REPUBLIKA.CO.ID, JAKARTA -- Setelah melakukan penyelidikan selama hampir empat tahun terhadap peristiwa 1965, Komisi Nasional Hak Asasi Manusia (Komnas HAM) menyimpulkan terdapat bukti permulaan yang cukup akan terjadinya pelanggaran HAM yang berat. Indikasi khususnya adalah kejahatan terhadap kemanusiaan.
Komnas HAM menemukan seluruh unsur-unsur dalam Undang-Undang No 26 Tahun 2000 tentang Pengadilan HAM telah terpenuhi. "Tim Ad Hoc Penyelidikan Pelanggaran HAM Berat Peristiwa 1965-1966 menyimpulkan bahwa dugaan pelanggaran tersebut benar terjadi," kata Nurkholis, Ketua Tim Investigasi Peristiwa 1965 Komnas HAM, Selasa (24/7).

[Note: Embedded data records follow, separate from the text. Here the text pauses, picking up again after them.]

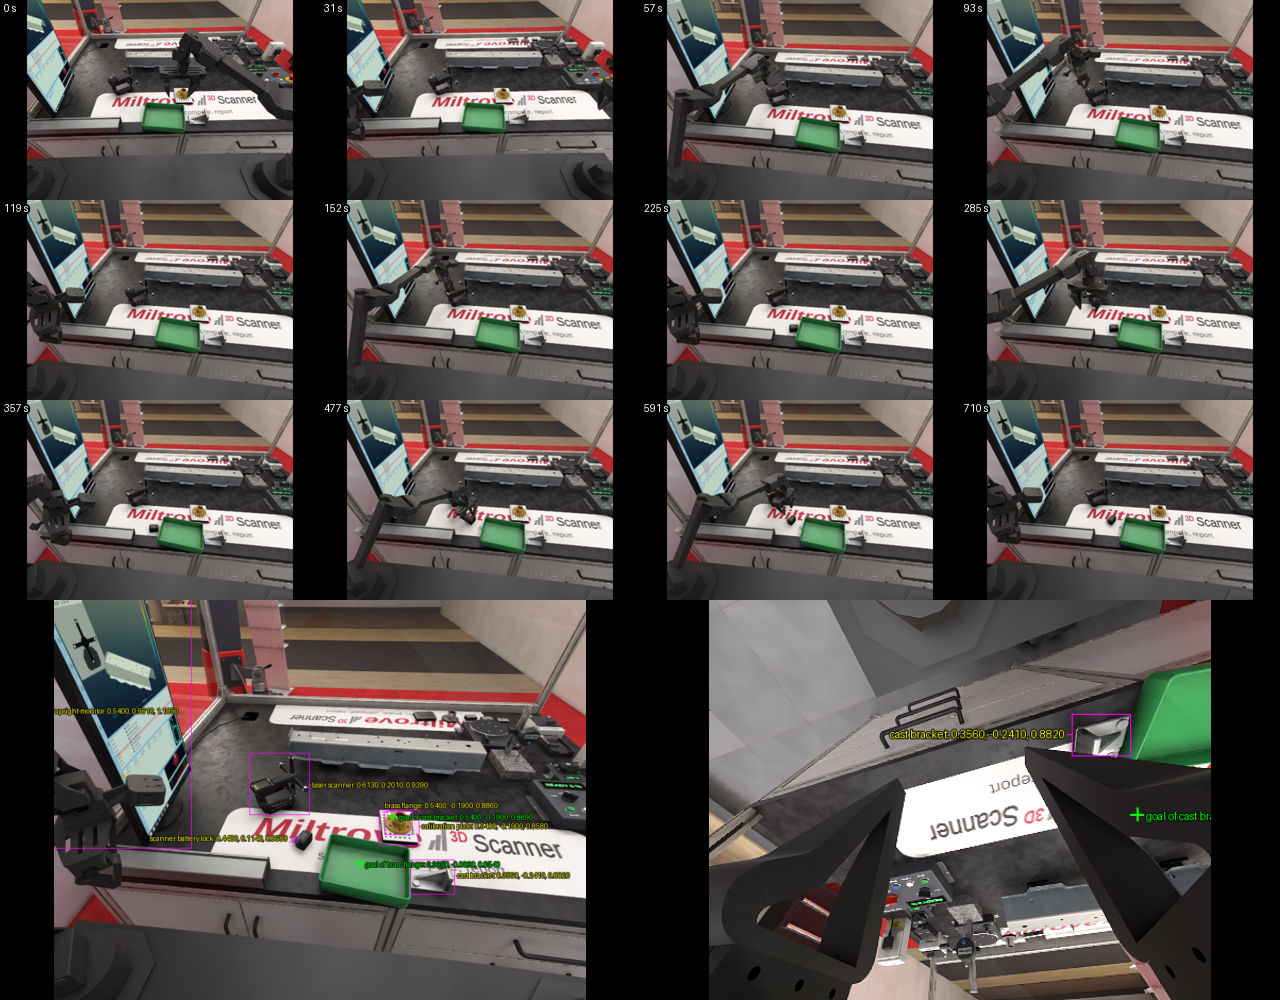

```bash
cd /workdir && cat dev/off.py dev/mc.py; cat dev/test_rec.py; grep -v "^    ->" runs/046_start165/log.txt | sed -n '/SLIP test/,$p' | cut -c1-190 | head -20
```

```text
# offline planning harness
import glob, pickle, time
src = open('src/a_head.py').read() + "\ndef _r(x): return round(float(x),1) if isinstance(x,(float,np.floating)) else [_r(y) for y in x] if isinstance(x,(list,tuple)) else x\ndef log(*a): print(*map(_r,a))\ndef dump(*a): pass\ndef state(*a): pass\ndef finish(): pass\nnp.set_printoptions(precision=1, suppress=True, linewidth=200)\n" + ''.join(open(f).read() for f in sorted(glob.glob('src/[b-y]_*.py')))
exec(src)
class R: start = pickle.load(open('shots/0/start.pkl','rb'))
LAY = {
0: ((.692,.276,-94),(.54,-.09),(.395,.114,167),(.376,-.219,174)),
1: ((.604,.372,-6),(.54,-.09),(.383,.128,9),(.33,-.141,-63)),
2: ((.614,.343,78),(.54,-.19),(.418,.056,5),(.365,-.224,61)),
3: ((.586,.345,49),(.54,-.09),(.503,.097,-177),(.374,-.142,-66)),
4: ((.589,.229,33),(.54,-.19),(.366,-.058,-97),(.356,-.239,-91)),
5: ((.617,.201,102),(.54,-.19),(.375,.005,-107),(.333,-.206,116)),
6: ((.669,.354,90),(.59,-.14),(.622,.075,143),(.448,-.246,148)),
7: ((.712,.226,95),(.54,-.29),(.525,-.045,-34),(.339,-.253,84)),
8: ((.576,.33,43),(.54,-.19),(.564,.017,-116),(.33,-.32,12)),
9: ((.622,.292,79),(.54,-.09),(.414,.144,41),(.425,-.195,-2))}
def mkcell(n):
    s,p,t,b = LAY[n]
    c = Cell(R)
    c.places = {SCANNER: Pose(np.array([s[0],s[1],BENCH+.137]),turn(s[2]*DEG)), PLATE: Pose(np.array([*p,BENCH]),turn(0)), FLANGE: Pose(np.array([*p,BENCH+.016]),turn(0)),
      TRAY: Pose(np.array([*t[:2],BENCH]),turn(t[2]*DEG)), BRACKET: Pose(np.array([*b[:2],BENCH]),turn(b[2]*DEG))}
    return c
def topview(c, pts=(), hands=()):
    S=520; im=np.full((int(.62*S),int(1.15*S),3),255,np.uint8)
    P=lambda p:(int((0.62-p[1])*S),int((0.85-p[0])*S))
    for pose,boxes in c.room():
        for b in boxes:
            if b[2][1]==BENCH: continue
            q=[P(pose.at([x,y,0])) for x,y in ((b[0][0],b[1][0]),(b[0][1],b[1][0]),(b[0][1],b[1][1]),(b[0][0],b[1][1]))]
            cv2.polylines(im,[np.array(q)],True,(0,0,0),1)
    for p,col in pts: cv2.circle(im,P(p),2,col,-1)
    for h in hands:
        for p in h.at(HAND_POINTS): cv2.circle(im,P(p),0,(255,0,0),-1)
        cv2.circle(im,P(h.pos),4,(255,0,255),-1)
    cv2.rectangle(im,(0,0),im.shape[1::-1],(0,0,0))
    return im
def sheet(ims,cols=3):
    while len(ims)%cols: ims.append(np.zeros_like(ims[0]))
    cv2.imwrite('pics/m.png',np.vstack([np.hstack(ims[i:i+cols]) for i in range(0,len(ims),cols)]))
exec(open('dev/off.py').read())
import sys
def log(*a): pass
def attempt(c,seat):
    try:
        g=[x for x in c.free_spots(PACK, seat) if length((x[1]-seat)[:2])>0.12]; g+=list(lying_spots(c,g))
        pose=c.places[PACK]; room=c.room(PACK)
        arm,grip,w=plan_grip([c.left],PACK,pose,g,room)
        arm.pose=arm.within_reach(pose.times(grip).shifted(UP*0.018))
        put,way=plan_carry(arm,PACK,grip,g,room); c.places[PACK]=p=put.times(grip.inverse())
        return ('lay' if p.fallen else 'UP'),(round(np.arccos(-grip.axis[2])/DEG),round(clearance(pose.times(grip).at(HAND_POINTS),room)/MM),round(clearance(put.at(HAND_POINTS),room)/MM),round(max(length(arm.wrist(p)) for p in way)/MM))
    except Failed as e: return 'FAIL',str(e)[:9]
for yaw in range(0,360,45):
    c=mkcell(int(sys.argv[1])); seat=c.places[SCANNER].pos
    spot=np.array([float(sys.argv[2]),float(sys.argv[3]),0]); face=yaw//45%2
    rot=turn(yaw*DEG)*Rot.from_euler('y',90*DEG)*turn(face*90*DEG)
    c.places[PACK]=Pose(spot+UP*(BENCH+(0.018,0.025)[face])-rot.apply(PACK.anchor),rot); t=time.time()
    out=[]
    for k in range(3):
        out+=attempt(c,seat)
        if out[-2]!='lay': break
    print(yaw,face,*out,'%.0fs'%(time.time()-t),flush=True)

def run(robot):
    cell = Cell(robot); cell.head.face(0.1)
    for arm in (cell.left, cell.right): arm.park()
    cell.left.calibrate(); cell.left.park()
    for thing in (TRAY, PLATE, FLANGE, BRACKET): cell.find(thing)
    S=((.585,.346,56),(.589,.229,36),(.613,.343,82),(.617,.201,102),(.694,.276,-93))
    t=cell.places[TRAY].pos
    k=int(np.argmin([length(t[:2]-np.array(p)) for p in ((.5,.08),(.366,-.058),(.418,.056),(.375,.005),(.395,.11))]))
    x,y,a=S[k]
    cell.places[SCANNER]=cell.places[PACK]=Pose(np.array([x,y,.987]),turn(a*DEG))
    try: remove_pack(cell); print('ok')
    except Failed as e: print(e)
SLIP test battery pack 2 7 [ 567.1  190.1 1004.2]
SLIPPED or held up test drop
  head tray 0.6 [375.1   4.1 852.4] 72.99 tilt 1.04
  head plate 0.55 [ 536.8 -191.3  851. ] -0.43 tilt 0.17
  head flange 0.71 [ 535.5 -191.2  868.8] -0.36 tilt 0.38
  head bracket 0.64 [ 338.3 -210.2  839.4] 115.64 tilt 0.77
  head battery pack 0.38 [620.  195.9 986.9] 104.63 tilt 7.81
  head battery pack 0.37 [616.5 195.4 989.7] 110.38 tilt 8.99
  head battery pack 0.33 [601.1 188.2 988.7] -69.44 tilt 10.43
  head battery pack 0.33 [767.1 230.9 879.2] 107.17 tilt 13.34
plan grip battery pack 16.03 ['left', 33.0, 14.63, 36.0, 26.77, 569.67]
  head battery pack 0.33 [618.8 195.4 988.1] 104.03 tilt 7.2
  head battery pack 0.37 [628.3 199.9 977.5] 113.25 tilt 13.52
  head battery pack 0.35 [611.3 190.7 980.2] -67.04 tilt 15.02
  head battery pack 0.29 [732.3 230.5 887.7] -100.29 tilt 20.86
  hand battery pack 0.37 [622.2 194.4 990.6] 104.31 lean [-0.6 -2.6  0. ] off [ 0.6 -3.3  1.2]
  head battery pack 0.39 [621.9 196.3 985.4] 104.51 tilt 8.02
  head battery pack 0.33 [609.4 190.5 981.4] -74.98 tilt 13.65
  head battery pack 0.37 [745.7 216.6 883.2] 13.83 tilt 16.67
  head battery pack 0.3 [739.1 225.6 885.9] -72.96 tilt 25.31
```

Bukti permulaan yang cukup itu, lanjut Nurkholis, adalah ditemukan, seperti pembunuhan, pemusnahan, perbudakan, pengusiran atau pemindahan penduduk secara paksa, perampasan kemerdekaan atau kebebasan fisik lainnya, penyiksaan, perkosaan, penganiayaan, dan penghilangan orang secara paksa.
"Perbuatan tersebut merupakan bagian dari serangan yang ditujukan secara langsung terhadap penduduk sipil, yaitu suatu rangkaian yang dilakukan sebagai kelanjutan dari kebijakan penguasa," kata Nurkholis.
Tim Investigasi Peristiwa 1965 dibentuk pada awal Juni 2008. Tim ini mulai menjalankan penyelidikannya hingga 30 April 2012. Tidak kurang dari 349 saksi yang mendengar, mengalami, hingga saksi yang patut dimintai pertanggungjawabannya yang tersebar di seluruh wilayah Indonesia kecuali Papua, diperiksa.
Beberapa tempat yang dijadikan fokus penyelidikan adalah Maumere, Nusa Tenggara Timur; LP Gerobokan Denpasar, Bali; Sumatera Selatan; Moncong Loe, Sulawesi Selatan; Pulau Buru; Maluku dan Tempat Penahanan Jl Gandhi, Medan, Sumatera Utara. "Pemilihan wilayah ini dianggap dapat mewakili tempat atau wilayah lain yang telah dilakukan penyeidikan, dimana peristiwa serupa juga terjadi dan guna memfokuskan pada peristiwa tertentu secara lebih rinci," kata Nurcholis.